DAY 23 – GETHSEMANE
Read Matthew 26:36-47
Descend the Mount of Olives, and you discover a peaceful garden called Gethsemane amidst crowded streets filled with tourist buses, vendors, and pedestrians. Next to the Garden of Eden, it may be the most famous garden in the Bible. Even today, groups with a reservation can get alone in a private section for reflection and prayer about what happened here the night before Jesus died.
The word Gethsemane means, “oil press.” It’s not surprising that a grove of olive trees still stands nearby today. It’s even possible to walk about 100 yards to visit a cave where Jesus likely spent His last hours with His disciples.
Matthew describes those hours with these words: “Then Jesus went with his disciples to a place called Gethsemane, and he said to them, ‘Sit here while I go over there and pray.’ He took Peter and the two sons of Zebedee along with him, and he began to be sorrowful and troubled. Then he said to them, ‘My soul is overwhelmed with sorrow to the point of death. Stay here and keep watch with me.’ Going a little farther, he fell with his face to the ground and prayed, ‘My Father, if it is possible, may this cup be taken from me. Yet not as I will, but as you will.’ Then he returned to his disciples and found them sleeping. ‘Couldn’t you men keep watch with me for one hour?’ he asked Peter. ‘Watch and pray so that you will not fall into temptation. The spirit is willing, but the flesh is weak’” (Matthew 26:36-41 NIV). This scenario is repeated twice more in Gethsemane before Judas comes to betray the Lord.
No one can fully understand the agony of the Lord during those hours. It’s ironic that Jesus wrestled with the Father’s will in that location since Gethsemane implies the idea of “pressing.” The Bible even says He “sweat great drops of blood” as He contemplated the horrors of the cross.
What caused this great anguish for the Lord? Was it just the thought of crucifixion on a Roman cross? No. As horrific as that would be, it was the idea that, for the only time in eternity past, present or future, God the Father and God the Son would be separated. Jesus boldly proclaimed the eternal unity of the Godhead with statements like these: “I and the Father are one.”
(John 10:30 – NIV). “…That they may be one as we are one— I in them and you in me—so that they may be brought to complete unity” (John 17:22b- NIV).

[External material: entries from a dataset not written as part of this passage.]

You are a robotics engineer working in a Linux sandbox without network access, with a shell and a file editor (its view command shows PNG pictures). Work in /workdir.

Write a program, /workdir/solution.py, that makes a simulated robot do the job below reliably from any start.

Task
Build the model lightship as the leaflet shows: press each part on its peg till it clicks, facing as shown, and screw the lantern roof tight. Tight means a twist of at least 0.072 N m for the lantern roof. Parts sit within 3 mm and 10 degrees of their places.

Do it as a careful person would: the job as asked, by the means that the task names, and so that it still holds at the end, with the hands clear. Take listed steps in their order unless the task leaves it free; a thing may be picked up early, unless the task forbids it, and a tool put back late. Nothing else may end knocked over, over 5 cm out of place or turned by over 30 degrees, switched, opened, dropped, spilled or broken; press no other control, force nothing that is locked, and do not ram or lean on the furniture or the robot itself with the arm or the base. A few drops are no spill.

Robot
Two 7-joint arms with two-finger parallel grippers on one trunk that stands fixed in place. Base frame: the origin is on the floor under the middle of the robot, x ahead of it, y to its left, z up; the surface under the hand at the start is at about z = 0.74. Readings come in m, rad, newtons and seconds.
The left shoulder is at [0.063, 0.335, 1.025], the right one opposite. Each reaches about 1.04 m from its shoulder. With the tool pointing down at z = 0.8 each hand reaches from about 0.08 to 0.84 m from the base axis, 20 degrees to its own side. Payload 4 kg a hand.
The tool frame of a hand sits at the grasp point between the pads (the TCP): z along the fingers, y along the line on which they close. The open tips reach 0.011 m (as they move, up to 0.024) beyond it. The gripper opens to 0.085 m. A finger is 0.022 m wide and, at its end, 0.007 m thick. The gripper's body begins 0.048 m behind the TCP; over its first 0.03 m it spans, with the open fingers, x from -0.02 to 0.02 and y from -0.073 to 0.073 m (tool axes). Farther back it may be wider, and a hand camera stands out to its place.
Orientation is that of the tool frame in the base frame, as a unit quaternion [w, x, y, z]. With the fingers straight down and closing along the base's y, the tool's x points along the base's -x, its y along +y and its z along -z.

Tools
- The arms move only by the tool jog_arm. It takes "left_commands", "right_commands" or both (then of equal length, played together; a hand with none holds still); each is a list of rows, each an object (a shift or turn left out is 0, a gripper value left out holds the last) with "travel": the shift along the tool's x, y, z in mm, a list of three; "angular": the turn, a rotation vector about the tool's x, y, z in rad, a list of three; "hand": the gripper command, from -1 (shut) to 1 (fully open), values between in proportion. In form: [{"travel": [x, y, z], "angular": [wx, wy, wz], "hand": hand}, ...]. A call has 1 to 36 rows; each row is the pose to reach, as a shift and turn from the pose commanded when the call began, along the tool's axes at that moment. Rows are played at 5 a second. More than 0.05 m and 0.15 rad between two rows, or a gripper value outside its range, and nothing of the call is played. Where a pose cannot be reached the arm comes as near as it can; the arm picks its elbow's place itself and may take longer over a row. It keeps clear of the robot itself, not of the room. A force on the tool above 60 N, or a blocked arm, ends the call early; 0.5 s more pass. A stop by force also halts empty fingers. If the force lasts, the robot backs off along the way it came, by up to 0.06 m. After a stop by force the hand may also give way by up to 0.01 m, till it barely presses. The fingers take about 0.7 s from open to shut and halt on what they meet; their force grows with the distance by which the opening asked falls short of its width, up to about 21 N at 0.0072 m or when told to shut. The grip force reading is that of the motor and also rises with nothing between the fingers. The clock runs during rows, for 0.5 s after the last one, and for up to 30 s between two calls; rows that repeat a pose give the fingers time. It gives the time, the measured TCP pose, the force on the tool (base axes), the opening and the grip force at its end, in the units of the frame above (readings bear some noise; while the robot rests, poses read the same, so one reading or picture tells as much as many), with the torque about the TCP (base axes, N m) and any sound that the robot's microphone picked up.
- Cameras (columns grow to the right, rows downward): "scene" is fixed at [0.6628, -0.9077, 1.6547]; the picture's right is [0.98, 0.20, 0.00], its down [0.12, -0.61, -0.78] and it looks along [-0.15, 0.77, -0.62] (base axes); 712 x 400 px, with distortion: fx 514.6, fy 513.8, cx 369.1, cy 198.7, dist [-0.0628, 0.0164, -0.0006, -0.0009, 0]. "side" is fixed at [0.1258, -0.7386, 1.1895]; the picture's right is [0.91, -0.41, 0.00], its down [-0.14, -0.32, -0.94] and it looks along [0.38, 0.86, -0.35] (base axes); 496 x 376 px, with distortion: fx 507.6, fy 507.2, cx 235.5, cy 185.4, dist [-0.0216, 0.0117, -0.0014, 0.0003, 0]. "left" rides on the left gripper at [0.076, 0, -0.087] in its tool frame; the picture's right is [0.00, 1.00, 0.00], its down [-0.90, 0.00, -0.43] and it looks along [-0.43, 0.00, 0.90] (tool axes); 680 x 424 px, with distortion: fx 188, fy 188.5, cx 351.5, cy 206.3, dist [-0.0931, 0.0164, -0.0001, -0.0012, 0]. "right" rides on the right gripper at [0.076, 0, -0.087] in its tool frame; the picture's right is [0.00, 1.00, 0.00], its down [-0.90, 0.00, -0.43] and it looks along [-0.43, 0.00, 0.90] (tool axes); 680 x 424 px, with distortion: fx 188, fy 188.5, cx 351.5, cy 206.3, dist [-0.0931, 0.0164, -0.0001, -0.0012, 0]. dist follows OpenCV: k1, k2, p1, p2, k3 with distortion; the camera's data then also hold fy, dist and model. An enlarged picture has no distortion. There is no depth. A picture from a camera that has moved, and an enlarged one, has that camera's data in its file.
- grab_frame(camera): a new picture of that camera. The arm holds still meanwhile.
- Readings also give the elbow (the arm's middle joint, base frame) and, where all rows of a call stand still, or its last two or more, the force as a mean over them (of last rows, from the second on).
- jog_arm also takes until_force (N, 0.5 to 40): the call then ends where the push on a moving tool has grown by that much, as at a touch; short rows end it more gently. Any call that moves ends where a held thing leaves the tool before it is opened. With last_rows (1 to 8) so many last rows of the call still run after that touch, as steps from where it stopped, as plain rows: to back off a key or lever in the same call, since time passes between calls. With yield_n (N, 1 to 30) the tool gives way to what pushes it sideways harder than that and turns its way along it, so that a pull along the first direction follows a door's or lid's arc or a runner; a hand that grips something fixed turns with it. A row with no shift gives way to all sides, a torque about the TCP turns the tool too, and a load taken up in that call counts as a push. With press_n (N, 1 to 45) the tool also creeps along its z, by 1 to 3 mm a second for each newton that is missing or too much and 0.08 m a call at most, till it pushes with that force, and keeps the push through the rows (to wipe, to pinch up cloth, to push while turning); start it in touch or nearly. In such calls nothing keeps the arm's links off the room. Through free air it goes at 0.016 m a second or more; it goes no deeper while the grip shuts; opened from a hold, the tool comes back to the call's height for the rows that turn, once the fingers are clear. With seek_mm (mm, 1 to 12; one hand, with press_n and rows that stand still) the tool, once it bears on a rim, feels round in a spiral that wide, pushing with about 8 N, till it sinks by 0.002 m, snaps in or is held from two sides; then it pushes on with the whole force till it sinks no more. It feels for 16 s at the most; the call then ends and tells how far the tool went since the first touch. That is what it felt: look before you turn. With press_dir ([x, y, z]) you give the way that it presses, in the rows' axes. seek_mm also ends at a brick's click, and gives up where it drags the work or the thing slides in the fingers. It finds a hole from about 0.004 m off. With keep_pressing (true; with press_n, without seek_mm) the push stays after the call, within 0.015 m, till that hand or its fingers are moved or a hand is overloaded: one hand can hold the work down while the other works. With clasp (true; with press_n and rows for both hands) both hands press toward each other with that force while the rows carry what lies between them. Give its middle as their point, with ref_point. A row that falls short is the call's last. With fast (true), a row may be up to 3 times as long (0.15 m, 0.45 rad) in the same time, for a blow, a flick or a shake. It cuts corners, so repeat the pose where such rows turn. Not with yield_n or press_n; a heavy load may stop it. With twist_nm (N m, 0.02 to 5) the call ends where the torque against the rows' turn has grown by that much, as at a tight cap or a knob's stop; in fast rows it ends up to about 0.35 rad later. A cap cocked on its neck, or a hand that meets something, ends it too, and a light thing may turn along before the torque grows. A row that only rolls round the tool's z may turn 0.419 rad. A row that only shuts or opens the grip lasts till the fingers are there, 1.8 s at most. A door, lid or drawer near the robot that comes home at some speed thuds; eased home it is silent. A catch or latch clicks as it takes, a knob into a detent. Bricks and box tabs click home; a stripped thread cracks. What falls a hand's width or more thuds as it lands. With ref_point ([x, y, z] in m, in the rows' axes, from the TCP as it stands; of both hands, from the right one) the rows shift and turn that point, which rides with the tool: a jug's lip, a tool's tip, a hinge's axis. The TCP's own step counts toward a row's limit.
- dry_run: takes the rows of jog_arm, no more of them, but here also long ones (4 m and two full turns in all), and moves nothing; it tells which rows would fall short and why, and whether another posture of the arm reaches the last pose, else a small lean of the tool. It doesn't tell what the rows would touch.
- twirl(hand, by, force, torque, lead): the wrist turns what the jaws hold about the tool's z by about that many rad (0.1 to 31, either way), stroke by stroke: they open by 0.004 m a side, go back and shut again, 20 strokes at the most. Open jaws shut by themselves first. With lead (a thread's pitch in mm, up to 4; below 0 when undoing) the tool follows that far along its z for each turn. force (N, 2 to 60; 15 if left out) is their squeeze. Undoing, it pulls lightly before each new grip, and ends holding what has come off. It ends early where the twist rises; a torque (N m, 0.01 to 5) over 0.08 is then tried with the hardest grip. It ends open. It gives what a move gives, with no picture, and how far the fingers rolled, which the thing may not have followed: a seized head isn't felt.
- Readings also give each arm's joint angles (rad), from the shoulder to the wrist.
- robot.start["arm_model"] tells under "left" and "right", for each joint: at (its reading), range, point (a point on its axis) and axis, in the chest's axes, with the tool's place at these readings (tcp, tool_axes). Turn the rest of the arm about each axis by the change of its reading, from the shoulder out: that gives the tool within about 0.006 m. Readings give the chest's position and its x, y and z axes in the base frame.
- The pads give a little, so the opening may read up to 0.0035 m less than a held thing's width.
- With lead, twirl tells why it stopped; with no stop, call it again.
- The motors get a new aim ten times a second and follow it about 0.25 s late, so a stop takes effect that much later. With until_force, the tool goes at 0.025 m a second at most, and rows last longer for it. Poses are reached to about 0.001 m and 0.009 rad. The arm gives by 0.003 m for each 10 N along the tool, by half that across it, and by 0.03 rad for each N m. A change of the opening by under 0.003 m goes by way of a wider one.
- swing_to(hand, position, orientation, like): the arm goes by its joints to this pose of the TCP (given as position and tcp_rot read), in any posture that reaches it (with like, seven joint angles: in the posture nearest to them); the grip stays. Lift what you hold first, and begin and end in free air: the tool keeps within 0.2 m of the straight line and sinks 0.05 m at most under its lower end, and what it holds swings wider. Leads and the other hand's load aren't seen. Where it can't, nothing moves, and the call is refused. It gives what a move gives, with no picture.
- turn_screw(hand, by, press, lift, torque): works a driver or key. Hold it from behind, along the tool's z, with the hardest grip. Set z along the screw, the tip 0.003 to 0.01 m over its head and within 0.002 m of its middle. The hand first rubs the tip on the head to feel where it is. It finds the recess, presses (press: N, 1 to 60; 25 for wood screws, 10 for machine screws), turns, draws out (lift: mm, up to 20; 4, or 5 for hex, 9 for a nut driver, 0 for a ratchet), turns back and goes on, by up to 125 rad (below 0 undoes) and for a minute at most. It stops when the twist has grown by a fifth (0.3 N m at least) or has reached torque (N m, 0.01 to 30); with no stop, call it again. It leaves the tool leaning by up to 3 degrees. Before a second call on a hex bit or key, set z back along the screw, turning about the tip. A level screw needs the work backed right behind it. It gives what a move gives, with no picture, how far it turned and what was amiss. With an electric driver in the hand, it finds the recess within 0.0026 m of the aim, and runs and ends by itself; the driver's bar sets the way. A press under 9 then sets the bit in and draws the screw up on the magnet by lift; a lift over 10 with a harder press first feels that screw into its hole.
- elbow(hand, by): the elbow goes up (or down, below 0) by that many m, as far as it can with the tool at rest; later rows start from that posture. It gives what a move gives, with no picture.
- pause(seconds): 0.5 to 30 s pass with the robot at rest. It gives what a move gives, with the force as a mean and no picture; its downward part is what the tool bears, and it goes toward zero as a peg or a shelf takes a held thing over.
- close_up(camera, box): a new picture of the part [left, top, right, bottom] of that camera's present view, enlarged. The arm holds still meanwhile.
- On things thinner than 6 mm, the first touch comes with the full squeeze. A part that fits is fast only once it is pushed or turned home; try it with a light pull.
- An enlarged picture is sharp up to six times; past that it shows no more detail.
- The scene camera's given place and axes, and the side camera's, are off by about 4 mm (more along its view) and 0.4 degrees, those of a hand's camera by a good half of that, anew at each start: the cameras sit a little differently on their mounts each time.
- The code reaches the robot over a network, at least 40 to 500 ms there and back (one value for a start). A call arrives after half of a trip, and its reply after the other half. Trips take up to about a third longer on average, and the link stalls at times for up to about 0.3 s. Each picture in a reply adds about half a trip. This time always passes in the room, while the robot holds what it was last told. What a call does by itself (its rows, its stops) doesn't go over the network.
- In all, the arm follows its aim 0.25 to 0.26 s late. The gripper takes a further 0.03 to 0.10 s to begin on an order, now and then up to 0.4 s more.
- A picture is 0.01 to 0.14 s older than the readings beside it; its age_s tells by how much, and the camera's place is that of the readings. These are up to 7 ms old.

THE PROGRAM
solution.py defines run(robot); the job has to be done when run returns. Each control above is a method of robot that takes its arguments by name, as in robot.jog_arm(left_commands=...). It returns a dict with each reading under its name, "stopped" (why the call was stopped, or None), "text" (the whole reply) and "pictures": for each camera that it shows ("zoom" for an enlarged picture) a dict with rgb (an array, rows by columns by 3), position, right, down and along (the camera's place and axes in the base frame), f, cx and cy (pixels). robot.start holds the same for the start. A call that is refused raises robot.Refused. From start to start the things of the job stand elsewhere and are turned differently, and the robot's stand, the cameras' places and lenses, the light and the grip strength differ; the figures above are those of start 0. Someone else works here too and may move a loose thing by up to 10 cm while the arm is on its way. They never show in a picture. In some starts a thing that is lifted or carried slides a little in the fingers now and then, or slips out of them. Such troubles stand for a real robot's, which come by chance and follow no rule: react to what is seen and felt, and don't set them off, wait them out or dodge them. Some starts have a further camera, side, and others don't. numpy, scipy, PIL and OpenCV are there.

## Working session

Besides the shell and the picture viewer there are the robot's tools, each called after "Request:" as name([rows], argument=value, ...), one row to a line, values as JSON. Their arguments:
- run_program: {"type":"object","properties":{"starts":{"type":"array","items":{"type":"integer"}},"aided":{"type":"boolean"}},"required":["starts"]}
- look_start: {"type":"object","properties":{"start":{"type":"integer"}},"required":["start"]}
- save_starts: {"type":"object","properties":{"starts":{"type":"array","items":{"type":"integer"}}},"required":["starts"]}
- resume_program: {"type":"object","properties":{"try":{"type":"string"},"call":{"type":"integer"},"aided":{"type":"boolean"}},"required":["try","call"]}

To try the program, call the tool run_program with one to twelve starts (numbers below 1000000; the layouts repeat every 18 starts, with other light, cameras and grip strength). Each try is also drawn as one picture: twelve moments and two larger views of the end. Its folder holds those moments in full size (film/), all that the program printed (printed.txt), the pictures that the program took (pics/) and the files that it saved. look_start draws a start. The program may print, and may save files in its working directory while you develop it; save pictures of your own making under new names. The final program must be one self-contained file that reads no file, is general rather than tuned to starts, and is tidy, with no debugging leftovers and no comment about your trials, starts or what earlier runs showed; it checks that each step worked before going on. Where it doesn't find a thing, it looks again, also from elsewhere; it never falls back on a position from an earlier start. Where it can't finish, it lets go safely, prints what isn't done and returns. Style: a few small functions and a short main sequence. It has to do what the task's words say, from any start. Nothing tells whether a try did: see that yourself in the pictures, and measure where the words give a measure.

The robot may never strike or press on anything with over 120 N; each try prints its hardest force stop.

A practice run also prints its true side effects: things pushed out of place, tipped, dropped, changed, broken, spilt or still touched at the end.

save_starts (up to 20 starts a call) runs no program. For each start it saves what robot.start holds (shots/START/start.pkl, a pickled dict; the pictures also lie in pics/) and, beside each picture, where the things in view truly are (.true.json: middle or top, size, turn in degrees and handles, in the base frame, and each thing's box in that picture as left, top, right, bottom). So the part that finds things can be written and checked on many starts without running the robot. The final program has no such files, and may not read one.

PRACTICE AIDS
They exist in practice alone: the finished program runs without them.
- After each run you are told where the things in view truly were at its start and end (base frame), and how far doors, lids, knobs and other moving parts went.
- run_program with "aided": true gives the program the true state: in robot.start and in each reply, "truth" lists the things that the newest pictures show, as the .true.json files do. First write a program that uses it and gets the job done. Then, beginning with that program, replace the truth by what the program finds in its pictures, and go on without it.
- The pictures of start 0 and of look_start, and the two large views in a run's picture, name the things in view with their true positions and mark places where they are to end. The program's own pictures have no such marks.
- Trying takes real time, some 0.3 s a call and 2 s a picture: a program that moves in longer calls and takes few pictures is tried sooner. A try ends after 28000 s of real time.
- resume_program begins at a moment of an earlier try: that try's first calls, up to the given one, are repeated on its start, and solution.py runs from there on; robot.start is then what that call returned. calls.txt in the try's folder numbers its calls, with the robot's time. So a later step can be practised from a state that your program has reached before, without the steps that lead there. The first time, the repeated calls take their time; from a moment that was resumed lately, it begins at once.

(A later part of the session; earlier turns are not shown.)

In Gethsemane, Jesus wrestled with the fracture of that relationship because he would bear the penalty for our sins in His body. The Apostle Paul summarizes the Lord’s motivation in Gethsemane: “God made him who had no sin to be sin for us, so that in him we might become the righteousness of God” (2 Corinthians 5:21 NIV). What Jesus accomplished for us on the cross enables us to experience the perfect righteousness of God credited to our spiritual bank account! That’s an offer too good to refuse.
Prayer of reflection: Thank you, Jesus, that you were willing to face the agony of the cross so that I could be made right with a holy God for all eternity.